Appeal from a judgment of the County Court of Rensselaer County (Dwyer, Jr., J.), rendered August 17, 1988, upon a verdict convicting defendant of the crimes of sodomy in the first degree (two counts) and sexual abuse in the first degree.
The victim of defendant’s sex offenses was the 10-year-old male cousin of defendant’s live-in girlfriend (now his wife). The victim had moved into his cousin’s household several months prior to the incidents which occurred on May 13 and 14, 1986. The victim kept the incidents to himself until September 20, 1986 when he confided in family members. Defendant was subsequently indicted for two counts of sodomy *877in the first degree and one count of sexual abuse in the first degree. At the ensuing trial, the victim testified that on May 13, 1986 defendant received two telephone calls. However, defendant testified that his home did not have a working telephone during May 1986. Defendant’s testimony was contradicted by a representative of the telephone company. After trial defendant was found guilty of all the charges against him.
On appeal defendant contends that during rebuttal testimony, questioning of the telephone company witness by the Trial Judge was excessively prosecutorial and prejudicial. We disagree. The dozen or so questions asked by the Judge were not one-sided, and merely served to clarify an issue (see, People v Ellis, 62 AD2d 469, 470; see also, People v Moulton, 43 NY2d 944). Moreover, defense counsel failed to register a protest (see, People v Charleston, 56 NY2d 886) to the questions or to the fact that the witness testified to a Social Security number at a time when the telephone company records had only been marked for identification and not yet introduced into evidence. Nor was it error for County Court to admit these records into evidence immediately after the proof had been closed, since a proper foundation had previously been laid and the People’s failure to move for their admission was simple inadvertence (see, CPL 260.30 [7]; see also, People v Olsen, 34 NY2d 349, 353). Here, the People appropriately moved to admit the records into evidence prior to the summations and charge to the jury.

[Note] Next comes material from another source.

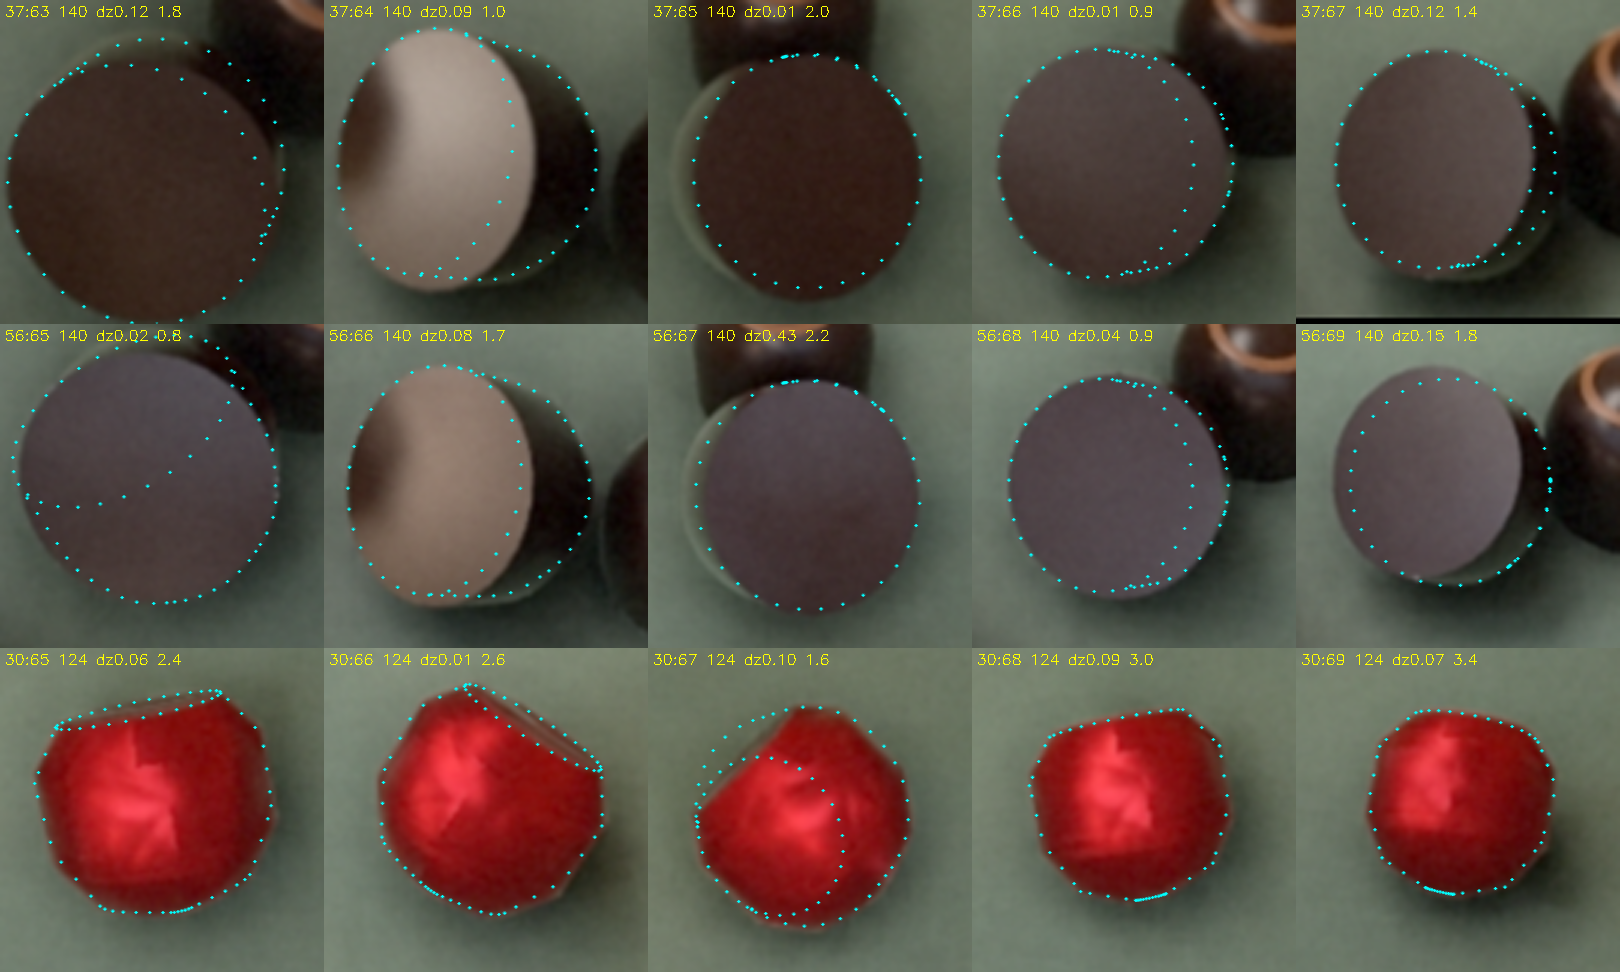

Defendant next contends that the victim’s age, i.e., less than 11 years old at the time of the alleged crimes (see, Penal Law § 130.50 [3]; § 130.65 [3]), was insufficiently established. However, the victim unambiguously testified to his date of birth and the date of the occurrences. A person is competent to testify as to his own age (Koester v Rochester Candy Works, 194 NY 92, 97; Matter of 36 W. Main v New York State Liq. Auth., 285 App Div 756, 758). Unlike the exception noted in Matter of 36 W. Main v New York State Liq. Auth. (supra), the victim here was familiar with and had lived with his natural mother, from whom he acquired this knowledge. Accordingly, the victim’s age was established.
Finally, we find no merit with defendant’s contention that County Court erred in refusing to specifically charge that the victim’s delay in disclosing the offense should have been considered by the jury in assessing the victim’s credibility (see, People v Yeaden, 156 AD2d 208, Iv denied 75 NY2d 872; but see, Baccio v People, 41 NY 265; People v Derrick, 96 AD2d *878600). Here, the evidence shows an attack by a person in a loco parentis status with the young victim and who threatened him with death if he disclosed the incident. As recently noted by the Court of Appeals, the patterns of response among rape victims are not within the ordinary understanding of the lay jury (People v Taylor, 75 NY2d 277, 289). Moreover, a court is not bound to use specific language (People v Dory, 59 NY2d 121, 129) and in light of the comments by the defense counsel on summation and by the prosecutor in response, the comprehensive witness credibility charge given here was adequate to appraise the jury of the governing principle (see, People v Hathaway, 159 AD2d 748).
Judgment affirmed. Mahoney, P. J., Weiss, Mikoll, Yesawich, Jr., and Levine, JJ., concur.